Depression was a crippling disorder for a long time for me-- I've recently floated into the territory of bipolar type II and I have some underlying conditions like depersonalization and generalized anxiety that have stuck with me, and have become an unavoidable aspect of life.

Coping took a long time, but I dedicated most of my life to self study, and trying to better understand my mind and behaviour as a whole. A lot of drug abuse took me a step lower in reaching that understanding, but I've been better for quite awhile in that department. And now with no withdrawal effects, or lingering PTSD (for the most part-- I had a really bad acid trip before I stopped indulging in psychedelics for awhile, just now getting over it really. I still start up into panic mode if I depersonalize a little bit but I have methods for keeping myself grounded), I can finally see things more clearly, and learn when I'm being irrational, and keep reminding myself of what's what.

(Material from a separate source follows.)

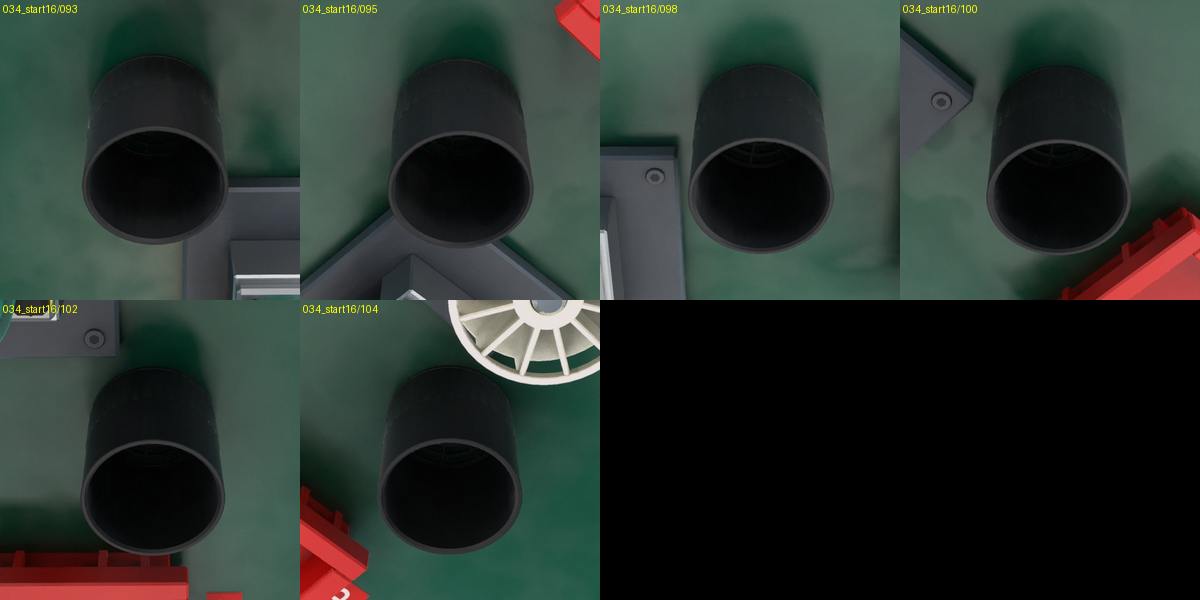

In any mental illness, solid reminders and moderating your thoughts to weed out the unnecessary/harmful ones is essential. It takes a long time to study and understand what those are on an individual level, but if something like a mood swing or anxiety episode is triggering and you sense a pattern, take notes. It's time to reprogram certain cognitive fixations away from necessity.

If anyone is seeking advice or needs whether its with direct mental health issues, thoughts of harm, or substance abuse problems, here are a few links you can pick at:


- Information on Cognitive Behavioral Therapy [CBT]
- Acceptance and Commitment Training [ACT]
- Meditation basics
- Mindfulness basics
- Lucid dreaming [also a huge community aimed to help people sleep better]
- The human brain [learning some basics on how it works]
- /r/Depression, /r/SuicideWatch, /r/Anxiety, /r/Bipolar
- RecoverYourLife [support network for self harm and mental illness with live chat]
- List of resources used related to SuicideWatch
- Tripsit.me [For live support on substance abuse and addiction and harm reduction/prevention]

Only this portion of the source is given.